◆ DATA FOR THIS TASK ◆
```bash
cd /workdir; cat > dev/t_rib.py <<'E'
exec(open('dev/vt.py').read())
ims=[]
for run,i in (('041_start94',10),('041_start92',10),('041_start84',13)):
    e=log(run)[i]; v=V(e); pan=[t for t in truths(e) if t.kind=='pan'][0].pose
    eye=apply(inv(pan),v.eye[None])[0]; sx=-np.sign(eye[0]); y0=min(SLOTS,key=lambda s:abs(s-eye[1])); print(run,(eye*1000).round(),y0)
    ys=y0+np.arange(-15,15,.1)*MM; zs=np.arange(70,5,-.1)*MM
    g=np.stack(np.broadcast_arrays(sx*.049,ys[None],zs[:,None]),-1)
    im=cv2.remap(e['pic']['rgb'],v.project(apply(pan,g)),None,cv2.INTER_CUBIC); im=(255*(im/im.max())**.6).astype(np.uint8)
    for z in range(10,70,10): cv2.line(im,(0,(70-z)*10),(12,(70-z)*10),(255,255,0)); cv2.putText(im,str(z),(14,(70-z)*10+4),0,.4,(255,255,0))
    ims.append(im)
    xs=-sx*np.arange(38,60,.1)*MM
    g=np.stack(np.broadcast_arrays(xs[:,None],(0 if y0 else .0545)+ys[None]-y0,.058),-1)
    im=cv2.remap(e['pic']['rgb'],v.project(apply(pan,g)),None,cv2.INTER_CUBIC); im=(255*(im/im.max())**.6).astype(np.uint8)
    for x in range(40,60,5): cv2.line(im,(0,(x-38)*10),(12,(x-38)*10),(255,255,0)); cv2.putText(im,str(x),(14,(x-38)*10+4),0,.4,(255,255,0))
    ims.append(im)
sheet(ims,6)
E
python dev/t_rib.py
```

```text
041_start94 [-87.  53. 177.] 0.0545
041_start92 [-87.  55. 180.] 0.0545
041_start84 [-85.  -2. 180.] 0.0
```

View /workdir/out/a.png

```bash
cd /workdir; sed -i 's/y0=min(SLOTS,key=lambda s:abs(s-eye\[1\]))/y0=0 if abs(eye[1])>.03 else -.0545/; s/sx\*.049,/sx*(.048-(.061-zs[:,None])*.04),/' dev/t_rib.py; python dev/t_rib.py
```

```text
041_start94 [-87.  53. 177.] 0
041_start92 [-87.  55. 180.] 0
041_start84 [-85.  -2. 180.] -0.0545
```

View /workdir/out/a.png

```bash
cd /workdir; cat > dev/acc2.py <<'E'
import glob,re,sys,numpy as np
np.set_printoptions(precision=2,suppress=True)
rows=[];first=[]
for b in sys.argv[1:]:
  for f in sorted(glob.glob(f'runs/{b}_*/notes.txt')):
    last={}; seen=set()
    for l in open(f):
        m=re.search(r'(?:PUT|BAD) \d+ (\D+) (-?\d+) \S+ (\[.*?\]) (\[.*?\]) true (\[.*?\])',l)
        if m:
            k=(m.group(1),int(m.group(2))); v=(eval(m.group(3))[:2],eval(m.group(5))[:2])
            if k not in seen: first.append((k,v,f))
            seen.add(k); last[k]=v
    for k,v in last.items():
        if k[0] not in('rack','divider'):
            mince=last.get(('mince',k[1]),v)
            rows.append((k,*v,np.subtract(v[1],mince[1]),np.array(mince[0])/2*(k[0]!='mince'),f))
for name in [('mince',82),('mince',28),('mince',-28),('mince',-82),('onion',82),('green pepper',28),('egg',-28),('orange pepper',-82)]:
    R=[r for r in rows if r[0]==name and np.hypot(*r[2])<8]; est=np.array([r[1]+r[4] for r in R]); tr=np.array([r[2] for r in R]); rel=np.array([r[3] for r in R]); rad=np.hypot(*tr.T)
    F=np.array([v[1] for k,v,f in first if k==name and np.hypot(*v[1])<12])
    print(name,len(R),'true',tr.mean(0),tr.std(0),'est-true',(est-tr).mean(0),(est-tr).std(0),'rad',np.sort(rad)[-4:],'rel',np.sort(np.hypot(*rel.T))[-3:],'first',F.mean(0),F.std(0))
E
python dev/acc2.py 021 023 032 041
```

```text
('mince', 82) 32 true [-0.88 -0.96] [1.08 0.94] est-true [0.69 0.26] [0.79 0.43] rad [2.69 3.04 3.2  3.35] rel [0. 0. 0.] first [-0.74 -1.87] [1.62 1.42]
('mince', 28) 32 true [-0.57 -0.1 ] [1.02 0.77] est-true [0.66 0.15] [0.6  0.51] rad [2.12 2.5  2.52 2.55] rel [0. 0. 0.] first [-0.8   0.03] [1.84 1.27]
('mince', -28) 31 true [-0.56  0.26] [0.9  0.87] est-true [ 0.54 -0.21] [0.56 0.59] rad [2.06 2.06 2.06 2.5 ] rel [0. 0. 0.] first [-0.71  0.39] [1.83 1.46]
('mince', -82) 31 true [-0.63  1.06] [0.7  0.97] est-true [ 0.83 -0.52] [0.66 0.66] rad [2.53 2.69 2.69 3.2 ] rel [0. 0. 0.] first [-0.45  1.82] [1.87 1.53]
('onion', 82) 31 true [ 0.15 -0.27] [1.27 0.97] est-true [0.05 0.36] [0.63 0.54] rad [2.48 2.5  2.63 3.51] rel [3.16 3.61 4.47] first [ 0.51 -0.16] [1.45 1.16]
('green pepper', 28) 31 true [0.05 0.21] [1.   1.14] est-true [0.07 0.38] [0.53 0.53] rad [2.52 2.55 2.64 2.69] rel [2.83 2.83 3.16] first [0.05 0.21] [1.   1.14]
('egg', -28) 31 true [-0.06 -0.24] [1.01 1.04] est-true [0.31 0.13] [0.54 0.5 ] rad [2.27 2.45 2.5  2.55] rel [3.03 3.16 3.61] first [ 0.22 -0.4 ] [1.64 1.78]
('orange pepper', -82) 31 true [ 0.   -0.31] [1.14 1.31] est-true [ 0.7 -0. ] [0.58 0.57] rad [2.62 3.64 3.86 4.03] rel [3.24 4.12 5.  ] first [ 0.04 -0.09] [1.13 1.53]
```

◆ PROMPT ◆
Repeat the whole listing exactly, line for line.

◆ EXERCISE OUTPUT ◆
```bash
cd /workdir; cat > dev/t_rib.py <<'E'
exec(open('dev/vt.py').read())
ims=[]
for run,i in (('041_start94',10),('041_start92',10),('041_start84',13)):
    e=log(run)[i]; v=V(e); pan=[t for t in truths(e) if t.kind=='pan'][0].pose
    eye=apply(inv(pan),v.eye[None])[0]; sx=-np.sign(eye[0]); y0=min(SLOTS,key=lambda s:abs(s-eye[1])); print(run,(eye*1000).round(),y0)
    ys=y0+np.arange(-15,15,.1)*MM; zs=np.arange(70,5,-.1)*MM
    g=np.stack(np.broadcast_arrays(sx*.049,ys[None],zs[:,None]),-1)
    im=cv2.remap(e['pic']['rgb'],v.project(apply(pan,g)),None,cv2.INTER_CUBIC); im=(255*(im/im.max())**.6).astype(np.uint8)
    for z in range(10,70,10): cv2.line(im,(0,(70-z)*10),(12,(70-z)*10),(255,255,0)); cv2.putText(im,str(z),(14,(70-z)*10+4),0,.4,(255,255,0))
    ims.append(im)
    xs=-sx*np.arange(38,60,.1)*MM
    g=np.stack(np.broadcast_arrays(xs[:,None],(0 if y0 else .0545)+ys[None]-y0,.058),-1)
    im=cv2.remap(e['pic']['rgb'],v.project(apply(pan,g)),None,cv2.INTER_CUBIC); im=(255*(im/im.max())**.6).astype(np.uint8)
    for x in range(40,60,5): cv2.line(im,(0,(x-38)*10),(12,(x-38)*10),(255,255,0)); cv2.putText(im,str(x),(14,(x-38)*10+4),0,.4,(255,255,0))
    ims.append(im)
sheet(ims,6)
E
python dev/t_rib.py
```

```text
041_start94 [-87.  53. 177.] 0.0545
041_start92 [-87.  55. 180.] 0.0545
041_start84 [-85.  -2. 180.] 0.0
```

View /workdir/out/a.png

```bash
cd /workdir; sed -i 's/y0=min(SLOTS,key=lambda s:abs(s-eye\[1\]))/y0=0 if abs(eye[1])>.03 else -.0545/; s/sx\*.049,/sx*(.048-(.061-zs[:,None])*.04),/' dev/t_rib.py; python dev/t_rib.py
```

```text
041_start94 [-87.  53. 177.] 0
041_start92 [-87.  55. 180.] 0
041_start84 [-85.  -2. 180.] -0.0545
```

View /workdir/out/a.png

```bash
cd /workdir; cat > dev/acc2.py <<'E'
import glob,re,sys,numpy as np
np.set_printoptions(precision=2,suppress=True)
rows=[];first=[]
for b in sys.argv[1:]:
  for f in sorted(glob.glob(f'runs/{b}_*/notes.txt')):
    last={}; seen=set()
    for l in open(f):
        m=re.search(r'(?:PUT|BAD) \d+ (\D+) (-?\d+) \S+ (\[.*?\]) (\[.*?\]) true (\[.*?\])',l)
        if m:
            k=(m.group(1),int(m.group(2))); v=(eval(m.group(3))[:2],eval(m.group(5))[:2])
            if k not in seen: first.append((k,v,f))
            seen.add(k); last[k]=v
    for k,v in last.items():
        if k[0] not in('rack','divider'):
            mince=last.get(('mince',k[1]),v)
            rows.append((k,*v,np.subtract(v[1],mince[1]),np.array(mince[0])/2*(k[0]!='mince'),f))
for name in [('mince',82),('mince',28),('mince',-28),('mince',-82),('onion',82),('green pepper',28),('egg',-28),('orange pepper',-82)]:
    R=[r for r in rows if r[0]==name and np.hypot(*r[2])<8]; est=np.array([r[1]+r[4] for r in R]); tr=np.array([r[2] for r in R]); rel=np.array([r[3] for r in R]); rad=np.hypot(*tr.T)
    F=np.array([v[1] for k,v,f in first if k==name and np.hypot(*v[1])<12])
    print(name,len(R),'true',tr.mean(0),tr.std(0),'est-true',(est-tr).mean(0),(est-tr).std(0),'rad',np.sort(rad)[-4:],'rel',np.sort(np.hypot(*rel.T))[-3:],'first',F.mean(0),F.std(0))
E
python dev/acc2.py 021 023 032 041
```

```text
('mince', 82) 32 true [-0.88 -0.96] [1.08 0.94] est-true [0.69 0.26] [0.79 0.43] rad [2.69 3.04 3.2  3.35] rel [0. 0. 0.] first [-0.74 -1.87] [1.62 1.42]
('mince', 28) 32 true [-0.57 -0.1 ] [1.02 0.77] est-true [0.66 0.15] [0.6  0.51] rad [2.12 2.5  2.52 2.55] rel [0. 0. 0.] first [-0.8   0.03] [1.84 1.27]
('mince', -28) 31 true [-0.56  0.26] [0.9  0.87] est-true [ 0.54 -0.21] [0.56 0.59] rad [2.06 2.06 2.06 2.5 ] rel [0. 0. 0.] first [-0.71  0.39] [1.83 1.46]
('mince', -82) 31 true [-0.63  1.06] [0.7  0.97] est-true [ 0.83 -0.52] [0.66 0.66] rad [2.53 2.69 2.69 3.2 ] rel [0. 0. 0.] first [-0.45  1.82] [1.87 1.53]
('onion', 82) 31 true [ 0.15 -0.27] [1.27 0.97] est-true [0.05 0.36] [0.63 0.54] rad [2.48 2.5  2.63 3.51] rel [3.16 3.61 4.47] first [ 0.51 -0.16] [1.45 1.16]
('green pepper', 28) 31 true [0.05 0.21] [1.   1.14] est-true [0.07 0.38] [0.53 0.53] rad [2.52 2.55 2.64 2.69] rel [2.83 2.83 3.16] first [0.05 0.21] [1.   1.14]
('egg', -28) 31 true [-0.06 -0.24] [1.01 1.04] est-true [0.31 0.13] [0.54 0.5 ] rad [2.27 2.45 2.5  2.55] rel [3.03 3.16 3.61] first [ 0.22 -0.4 ] [1.64 1.78]
('orange pepper', -82) 31 true [ 0.   -0.31] [1.14 1.31] est-true [ 0.7 -0. ] [0.58 0.57] rad [2.62 3.64 3.86 4.03] rel [3.24 4.12 5.  ] first [ 0.04 -0.09] [1.13 1.53]
```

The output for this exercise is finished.